Я отвёл взгляд, позволяя уколу боли под грудиной врезаться глубже в сердце. Той самой боли, что преследовала меня бесчисленное количество раз: тем утром, когда я застал Галантию в постели Себиана после бури, той ночью, когда она впервые застонала под его языком и, по сути, каждую грёбаную ночь с тех пор, как она засыпала в его объятиях.

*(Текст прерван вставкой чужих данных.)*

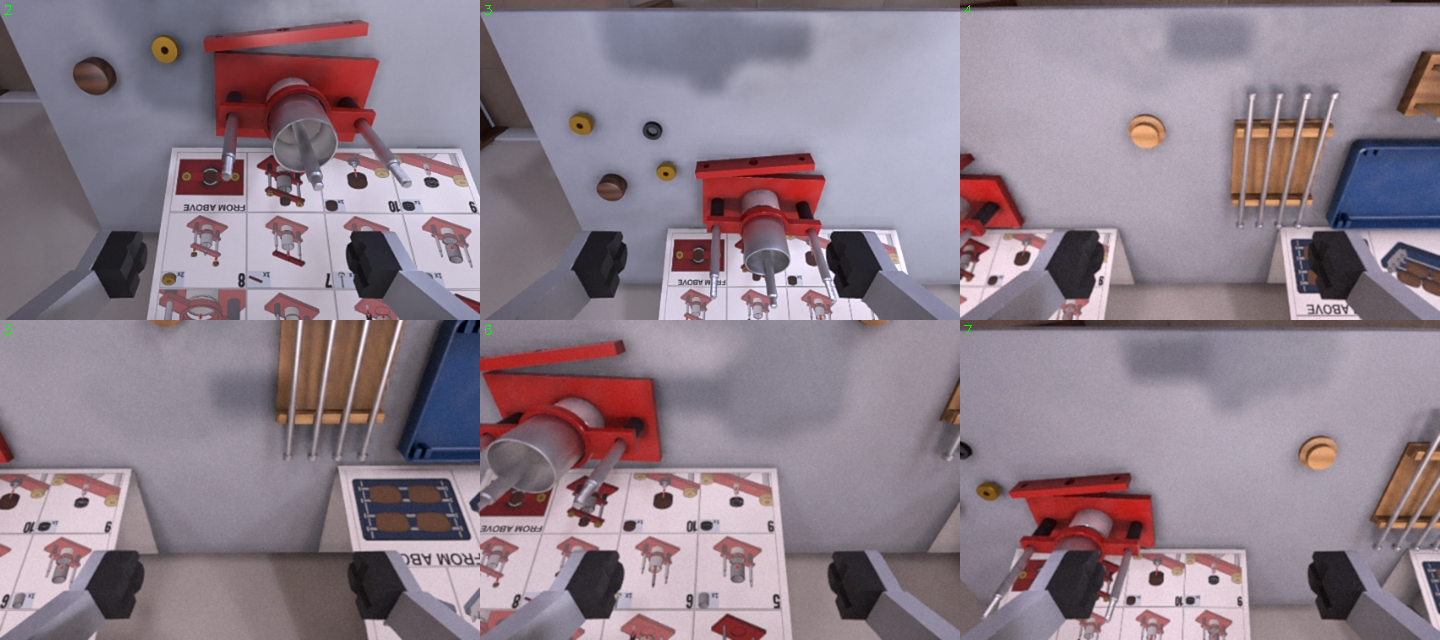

Я тогда не понимал, почему вид её пальцев ног, зажатыx под его голенью, вызывал во мне такую… ярость. Точно уж не потому, что я ревновал. Нет, как я мог? Желать человеческую женщину? Ещё хуже — Брисден? Смешно.
А эта боль в груди?
Не связано.
Не более чем Бесконечная Тоска, тянущаяся боль неразделённой связи под рёбрами, тоскующая по моей паре. Моей яркоперой аноалее, такой редкой, что мало кто видел белого ворона за всю жизнь, — и воспитываемой единственным человеком, которого я ненавидел больше всех. Ах, я был так глуп, так слеп из-за этих грёбаных… теней внутри меня. Всегда тени. Только тени!